To support banks Internal Model Approach calculations, we provide Real Price observations reports that can help support the RFET as well historical pricing data for Expected Shortfall regression models. We also provide FRTB Standard Approach (SA) analytics calculations.
Rule 18f-4 under the Investment Company Act of 1940 was adopted by the SEC to provide an updated, comprehensive framework on the use of derivatives by registered investment companies, business development companies (BDCs), ETFs, and closed-end funds. UITs and money-market funds are exempt. The rule requires funds to report on additional risk created by their derivatives usage. ICE Portfolio Analytics has a Rule 18f-4 module to help funds calculate absolute VaR, relative VaR, conduct stress testing and the Limited Derivatives User test as required under the rule. The service leverages workflow already in place for ICE N-PORT service and ICE Liquidity Indicators™ clients.
Sustainable Finance Disclosure Regulation (SFDR) introduces various disclosure-related requirements for financial market participants and financial advisors at entity, service and product level. The aim of the regulation is to provide more standardization and transparency on sustainability products within the financial markets, preventing greenwashing and ensuring comparability.
Fair Value Leveling Service is to satisfy fair value disclosure requirements prescribed under various accounting standards globally, including IFRS 13, FASB ASC-820, GASB 72, GENPRU 103, UK FRS 102 and SEC Rule 2a-5, entities are required to categorize fair value measurements (i.e. Level 1, Level 2 or Level 3) based on the inputs used to measure fair value. To help clients test and validate their fair value methodologies under SEC Rule 2a-5, ICE has enhanced its client-customizable rule engine to allow our Fair Value Leveling Service (FVLS) to provide more granularity for Level 2 inputs. The 2a-5 enhanced FVLS takes a data driven, risk-based approach to break Level 2 inputs into three Level 2 buckets: 2A-2C in addition to providing the Level 1 and Level 3 assignments.
The ISDA Standard Initial Margin Model (ISDA SIMM™) is a common methodology for calculating initial margin (IM) for non-centrally cleared derivatives. The method aggregates and weights trade sensitivities on risk buckets.
We provide an IM pre and post trade calculation service based on the ISDA SIMM methodology including risk sensitivity calculations delivered in standard CRIF file format.
The IM module covers a wide range of derivative instruments and includes a static and dynamic back testing.
The ICE Liquidity Indicators™ service can help users comply with some of the latest regulatory requirements, including those from U.S. SEC, ESMA, Hong Kong SFC, Singapore MAS, Japan FSA, etc.
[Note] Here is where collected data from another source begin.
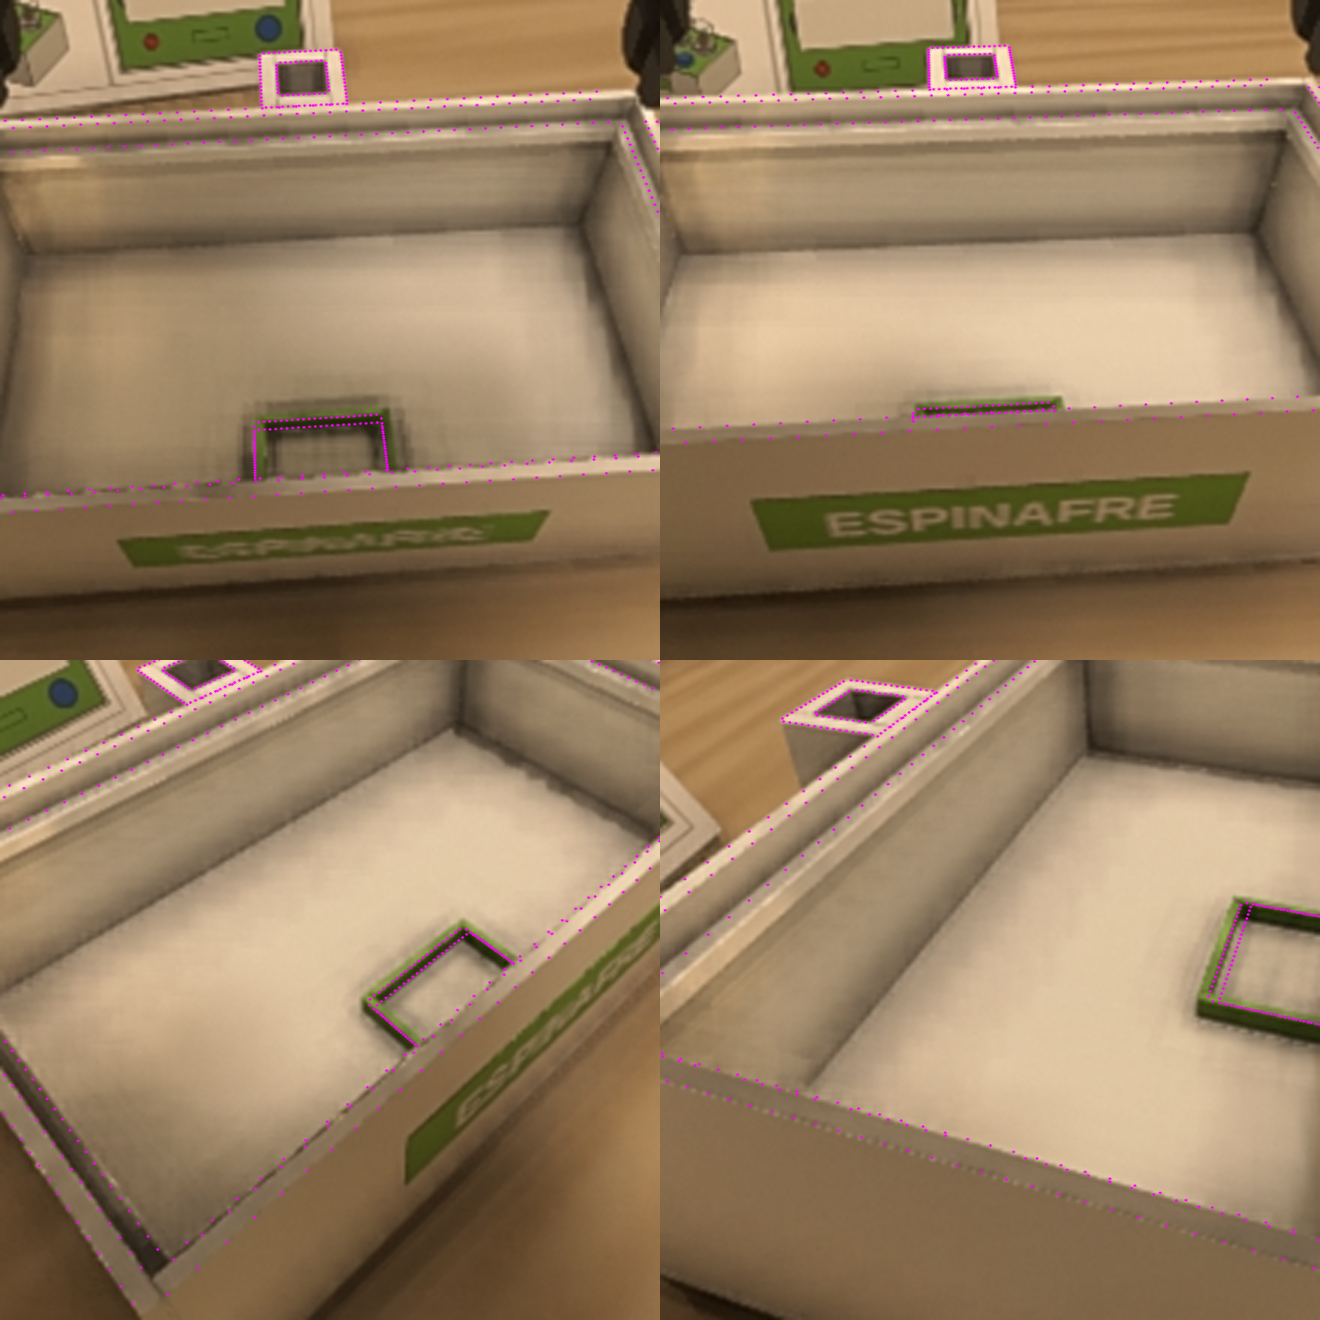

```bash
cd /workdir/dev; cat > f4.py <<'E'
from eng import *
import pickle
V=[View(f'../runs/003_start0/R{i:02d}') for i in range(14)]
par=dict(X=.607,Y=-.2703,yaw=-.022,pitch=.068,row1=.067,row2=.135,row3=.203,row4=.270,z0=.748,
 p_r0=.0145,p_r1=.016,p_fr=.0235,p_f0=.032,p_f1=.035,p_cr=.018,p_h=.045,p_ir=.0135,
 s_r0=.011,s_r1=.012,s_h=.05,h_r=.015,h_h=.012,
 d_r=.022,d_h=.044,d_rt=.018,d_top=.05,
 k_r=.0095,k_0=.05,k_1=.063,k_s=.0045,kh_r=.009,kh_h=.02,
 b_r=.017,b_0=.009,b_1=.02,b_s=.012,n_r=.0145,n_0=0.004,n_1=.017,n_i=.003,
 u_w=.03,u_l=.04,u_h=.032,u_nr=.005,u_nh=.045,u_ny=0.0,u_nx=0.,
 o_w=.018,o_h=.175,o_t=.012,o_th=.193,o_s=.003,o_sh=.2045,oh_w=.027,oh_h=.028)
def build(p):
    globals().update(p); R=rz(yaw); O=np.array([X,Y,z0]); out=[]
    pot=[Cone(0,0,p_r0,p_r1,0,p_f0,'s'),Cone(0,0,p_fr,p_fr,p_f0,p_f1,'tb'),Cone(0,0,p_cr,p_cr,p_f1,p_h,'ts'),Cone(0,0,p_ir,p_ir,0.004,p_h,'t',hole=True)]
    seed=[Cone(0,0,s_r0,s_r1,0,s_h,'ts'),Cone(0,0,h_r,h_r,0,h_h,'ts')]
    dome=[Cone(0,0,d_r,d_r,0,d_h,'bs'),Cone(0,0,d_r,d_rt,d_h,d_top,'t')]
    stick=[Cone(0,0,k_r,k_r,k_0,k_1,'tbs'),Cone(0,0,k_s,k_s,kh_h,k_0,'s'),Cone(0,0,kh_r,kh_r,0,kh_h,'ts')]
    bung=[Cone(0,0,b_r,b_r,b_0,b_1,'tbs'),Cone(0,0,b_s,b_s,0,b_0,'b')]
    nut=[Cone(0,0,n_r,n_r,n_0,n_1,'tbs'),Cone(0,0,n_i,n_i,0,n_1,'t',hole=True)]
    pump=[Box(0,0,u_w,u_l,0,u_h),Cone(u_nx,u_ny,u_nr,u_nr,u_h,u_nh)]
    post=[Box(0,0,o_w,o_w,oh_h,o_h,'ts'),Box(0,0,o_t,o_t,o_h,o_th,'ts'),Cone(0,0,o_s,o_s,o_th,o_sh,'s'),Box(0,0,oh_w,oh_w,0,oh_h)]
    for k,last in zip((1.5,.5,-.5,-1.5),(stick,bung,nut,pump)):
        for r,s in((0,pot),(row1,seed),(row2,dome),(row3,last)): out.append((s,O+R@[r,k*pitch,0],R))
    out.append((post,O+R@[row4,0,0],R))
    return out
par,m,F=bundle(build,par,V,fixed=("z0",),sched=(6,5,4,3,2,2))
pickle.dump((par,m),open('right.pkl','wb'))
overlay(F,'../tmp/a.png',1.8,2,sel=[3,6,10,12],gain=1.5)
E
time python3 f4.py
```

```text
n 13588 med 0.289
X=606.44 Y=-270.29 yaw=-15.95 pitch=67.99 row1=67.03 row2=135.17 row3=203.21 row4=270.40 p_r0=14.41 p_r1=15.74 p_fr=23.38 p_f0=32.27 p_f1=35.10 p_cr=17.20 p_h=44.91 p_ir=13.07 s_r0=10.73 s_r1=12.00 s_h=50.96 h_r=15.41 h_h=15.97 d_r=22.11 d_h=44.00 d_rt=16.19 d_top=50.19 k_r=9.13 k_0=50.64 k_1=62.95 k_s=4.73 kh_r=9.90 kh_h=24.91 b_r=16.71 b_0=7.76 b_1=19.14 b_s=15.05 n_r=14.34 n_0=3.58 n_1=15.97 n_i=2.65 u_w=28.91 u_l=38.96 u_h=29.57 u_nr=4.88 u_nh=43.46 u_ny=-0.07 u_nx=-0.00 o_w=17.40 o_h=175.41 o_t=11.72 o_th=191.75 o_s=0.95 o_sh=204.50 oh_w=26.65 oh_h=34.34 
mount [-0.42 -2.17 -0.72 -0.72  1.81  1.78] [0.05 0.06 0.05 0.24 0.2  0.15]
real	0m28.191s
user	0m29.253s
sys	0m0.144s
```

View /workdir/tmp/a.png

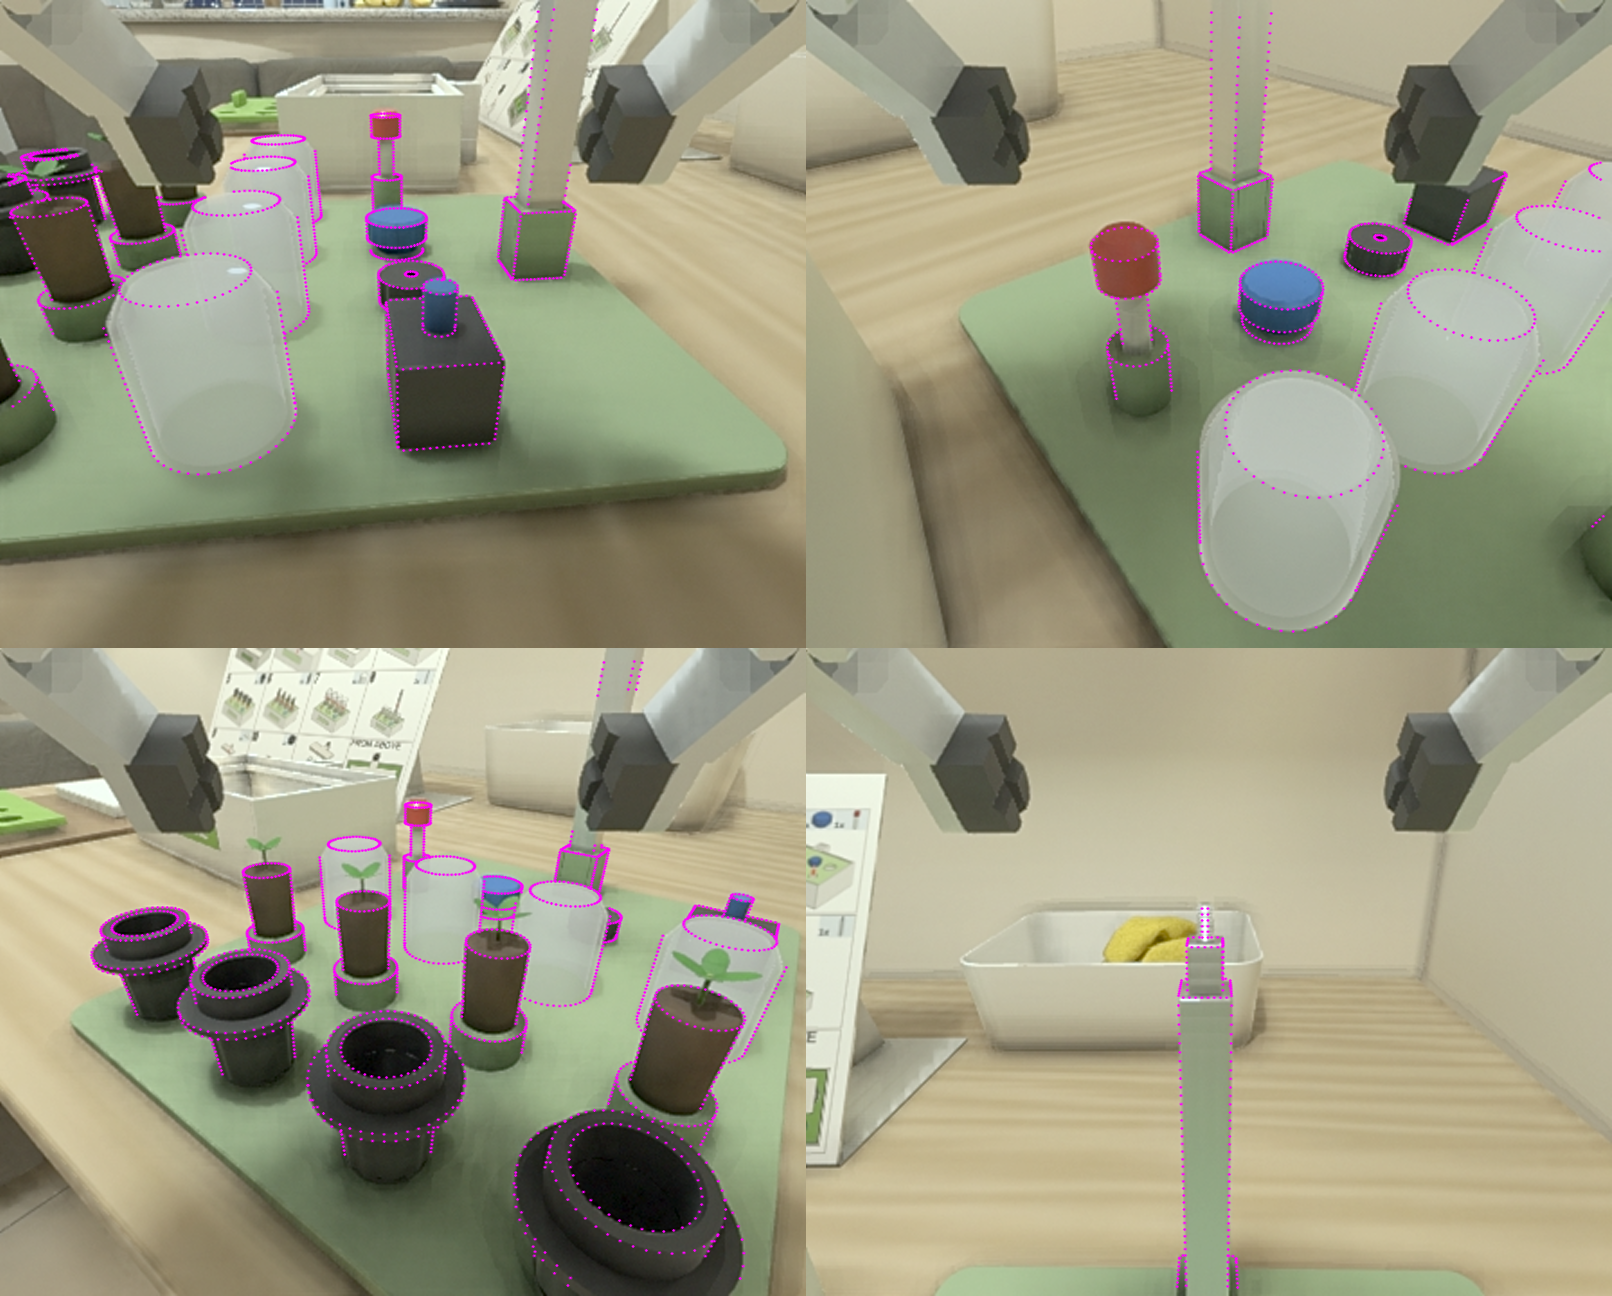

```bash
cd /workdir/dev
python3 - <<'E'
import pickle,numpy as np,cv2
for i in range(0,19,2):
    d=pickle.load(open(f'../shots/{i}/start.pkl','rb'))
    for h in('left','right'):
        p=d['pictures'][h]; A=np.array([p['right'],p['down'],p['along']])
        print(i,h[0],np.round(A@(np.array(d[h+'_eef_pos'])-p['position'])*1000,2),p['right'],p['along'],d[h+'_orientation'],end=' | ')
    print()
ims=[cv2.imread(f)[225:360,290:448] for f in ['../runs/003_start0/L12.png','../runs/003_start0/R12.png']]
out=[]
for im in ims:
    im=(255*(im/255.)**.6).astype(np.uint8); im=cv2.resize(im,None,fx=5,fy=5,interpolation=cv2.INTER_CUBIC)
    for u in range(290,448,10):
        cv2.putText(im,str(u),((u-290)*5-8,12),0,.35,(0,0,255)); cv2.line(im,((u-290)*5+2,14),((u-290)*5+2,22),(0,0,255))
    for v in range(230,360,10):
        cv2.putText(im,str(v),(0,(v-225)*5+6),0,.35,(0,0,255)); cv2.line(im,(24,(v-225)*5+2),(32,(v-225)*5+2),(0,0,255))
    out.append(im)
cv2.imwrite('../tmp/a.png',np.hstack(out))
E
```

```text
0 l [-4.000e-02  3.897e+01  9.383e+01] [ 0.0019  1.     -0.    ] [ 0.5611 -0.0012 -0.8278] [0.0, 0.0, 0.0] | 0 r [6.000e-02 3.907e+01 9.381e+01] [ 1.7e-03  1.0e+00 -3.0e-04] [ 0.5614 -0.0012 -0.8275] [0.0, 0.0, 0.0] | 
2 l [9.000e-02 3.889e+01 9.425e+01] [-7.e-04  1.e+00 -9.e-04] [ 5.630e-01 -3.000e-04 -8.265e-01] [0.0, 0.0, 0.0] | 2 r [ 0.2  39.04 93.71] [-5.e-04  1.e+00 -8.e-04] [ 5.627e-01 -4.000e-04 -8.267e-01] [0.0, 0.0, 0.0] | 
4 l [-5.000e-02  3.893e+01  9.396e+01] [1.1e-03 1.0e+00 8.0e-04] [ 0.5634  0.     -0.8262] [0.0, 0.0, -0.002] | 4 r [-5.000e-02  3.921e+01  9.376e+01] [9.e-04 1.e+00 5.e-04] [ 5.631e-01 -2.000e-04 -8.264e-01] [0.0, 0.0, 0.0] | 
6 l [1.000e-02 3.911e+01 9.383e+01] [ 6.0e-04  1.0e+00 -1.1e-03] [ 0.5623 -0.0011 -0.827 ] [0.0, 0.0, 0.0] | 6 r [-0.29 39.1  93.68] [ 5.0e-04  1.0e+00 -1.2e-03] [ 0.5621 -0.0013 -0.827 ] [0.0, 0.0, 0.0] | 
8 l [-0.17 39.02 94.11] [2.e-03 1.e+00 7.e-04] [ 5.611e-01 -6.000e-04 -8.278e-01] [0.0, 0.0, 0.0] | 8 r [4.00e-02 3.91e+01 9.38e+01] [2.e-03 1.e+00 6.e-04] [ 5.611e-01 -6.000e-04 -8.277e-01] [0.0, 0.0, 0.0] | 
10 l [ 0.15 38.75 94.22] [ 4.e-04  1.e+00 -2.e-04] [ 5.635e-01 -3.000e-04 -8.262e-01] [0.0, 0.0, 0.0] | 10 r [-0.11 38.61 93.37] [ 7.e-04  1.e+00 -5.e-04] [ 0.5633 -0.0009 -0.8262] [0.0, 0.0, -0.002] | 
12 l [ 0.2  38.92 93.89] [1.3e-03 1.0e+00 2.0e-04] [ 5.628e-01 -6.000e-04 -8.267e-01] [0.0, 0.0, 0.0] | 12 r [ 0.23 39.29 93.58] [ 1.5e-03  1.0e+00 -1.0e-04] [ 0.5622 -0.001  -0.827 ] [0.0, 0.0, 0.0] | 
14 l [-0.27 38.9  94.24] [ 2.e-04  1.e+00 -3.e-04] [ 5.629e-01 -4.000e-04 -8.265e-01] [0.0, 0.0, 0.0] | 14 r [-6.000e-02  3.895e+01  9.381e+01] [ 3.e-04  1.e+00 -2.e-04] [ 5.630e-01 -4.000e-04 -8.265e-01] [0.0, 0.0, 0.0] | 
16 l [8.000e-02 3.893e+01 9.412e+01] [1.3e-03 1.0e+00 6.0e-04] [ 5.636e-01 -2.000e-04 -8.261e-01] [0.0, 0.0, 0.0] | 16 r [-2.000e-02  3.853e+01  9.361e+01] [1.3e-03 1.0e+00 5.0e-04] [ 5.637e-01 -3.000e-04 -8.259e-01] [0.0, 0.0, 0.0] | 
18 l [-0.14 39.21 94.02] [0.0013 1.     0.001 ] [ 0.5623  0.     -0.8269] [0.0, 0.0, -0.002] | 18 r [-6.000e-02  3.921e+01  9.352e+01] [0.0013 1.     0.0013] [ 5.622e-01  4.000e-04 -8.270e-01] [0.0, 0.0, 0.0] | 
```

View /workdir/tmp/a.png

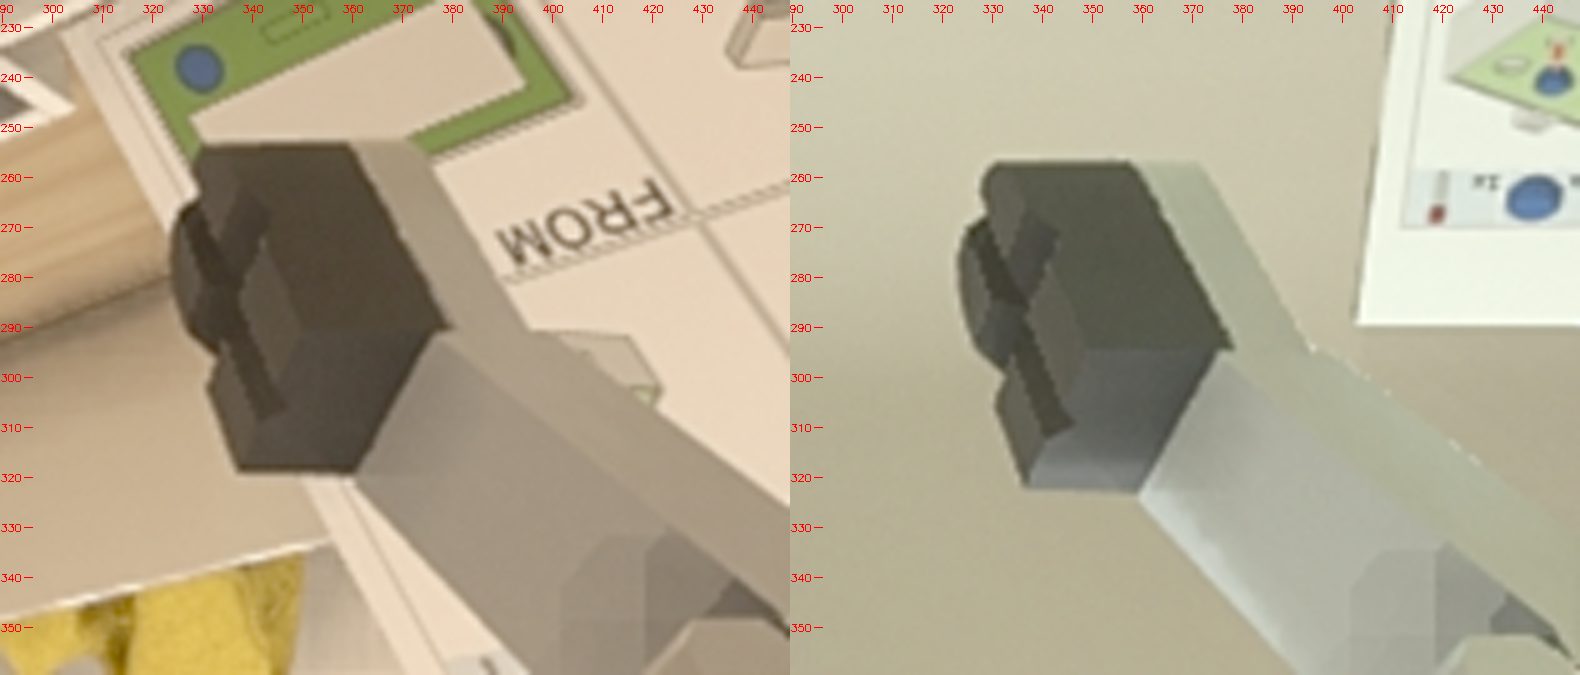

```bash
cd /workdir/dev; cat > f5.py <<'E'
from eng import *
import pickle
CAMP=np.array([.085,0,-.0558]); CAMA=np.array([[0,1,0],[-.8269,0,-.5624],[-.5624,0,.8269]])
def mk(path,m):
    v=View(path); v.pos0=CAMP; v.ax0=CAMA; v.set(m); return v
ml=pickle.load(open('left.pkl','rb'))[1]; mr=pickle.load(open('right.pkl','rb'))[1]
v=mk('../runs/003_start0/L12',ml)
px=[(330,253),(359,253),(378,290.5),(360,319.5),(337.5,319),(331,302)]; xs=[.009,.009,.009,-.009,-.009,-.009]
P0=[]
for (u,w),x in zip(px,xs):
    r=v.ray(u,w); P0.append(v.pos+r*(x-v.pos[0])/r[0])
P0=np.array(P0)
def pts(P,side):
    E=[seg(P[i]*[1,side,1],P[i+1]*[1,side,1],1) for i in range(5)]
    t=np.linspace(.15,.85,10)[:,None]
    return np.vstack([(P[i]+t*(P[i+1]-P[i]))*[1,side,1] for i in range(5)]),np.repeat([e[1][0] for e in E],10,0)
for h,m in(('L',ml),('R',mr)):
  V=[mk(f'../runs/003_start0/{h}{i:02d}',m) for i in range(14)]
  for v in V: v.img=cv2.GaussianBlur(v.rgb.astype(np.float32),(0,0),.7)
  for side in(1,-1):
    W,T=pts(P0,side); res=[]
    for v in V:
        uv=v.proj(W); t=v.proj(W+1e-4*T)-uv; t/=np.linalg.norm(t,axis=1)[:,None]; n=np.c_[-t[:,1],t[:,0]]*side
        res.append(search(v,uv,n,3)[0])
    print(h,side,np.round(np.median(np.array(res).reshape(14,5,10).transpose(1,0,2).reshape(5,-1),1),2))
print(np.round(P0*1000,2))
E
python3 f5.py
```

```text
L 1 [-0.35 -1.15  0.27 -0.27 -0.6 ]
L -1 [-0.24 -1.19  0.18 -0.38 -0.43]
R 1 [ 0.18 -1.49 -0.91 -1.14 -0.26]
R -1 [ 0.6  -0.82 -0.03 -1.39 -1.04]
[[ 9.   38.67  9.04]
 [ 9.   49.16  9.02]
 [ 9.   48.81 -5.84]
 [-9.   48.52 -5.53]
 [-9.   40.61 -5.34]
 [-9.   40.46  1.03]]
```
The ICE Liquidity Indicators service provides an independent, near-term view of relative liquidity which ICE defines as “the ability to exit a position at or near the current value.” The service assists clients in measuring security-level and portfolio-level liquidity risk and can help enhance their investment decision-making process with liquidity as an input.
Compliance with the U.S. Foreign Account Tax Compliance Act (FATCA) and its requirements has presented a challenge for the financial industry in terms of how to track and determine grandfathered status. Complicating this is the fact grandfathered status is not static. Significant changes to a grandfathered instrument may cause that instrument to lose grandfathered status under the Act and associated regulations.
The SEC rule addressing Investment Company Reporting Modernization added extensive new reporting requirements for the funds industry with the introduction of Form N-CEN and Form N-PORT, which replaced Forms N-SAR and Form N-Q.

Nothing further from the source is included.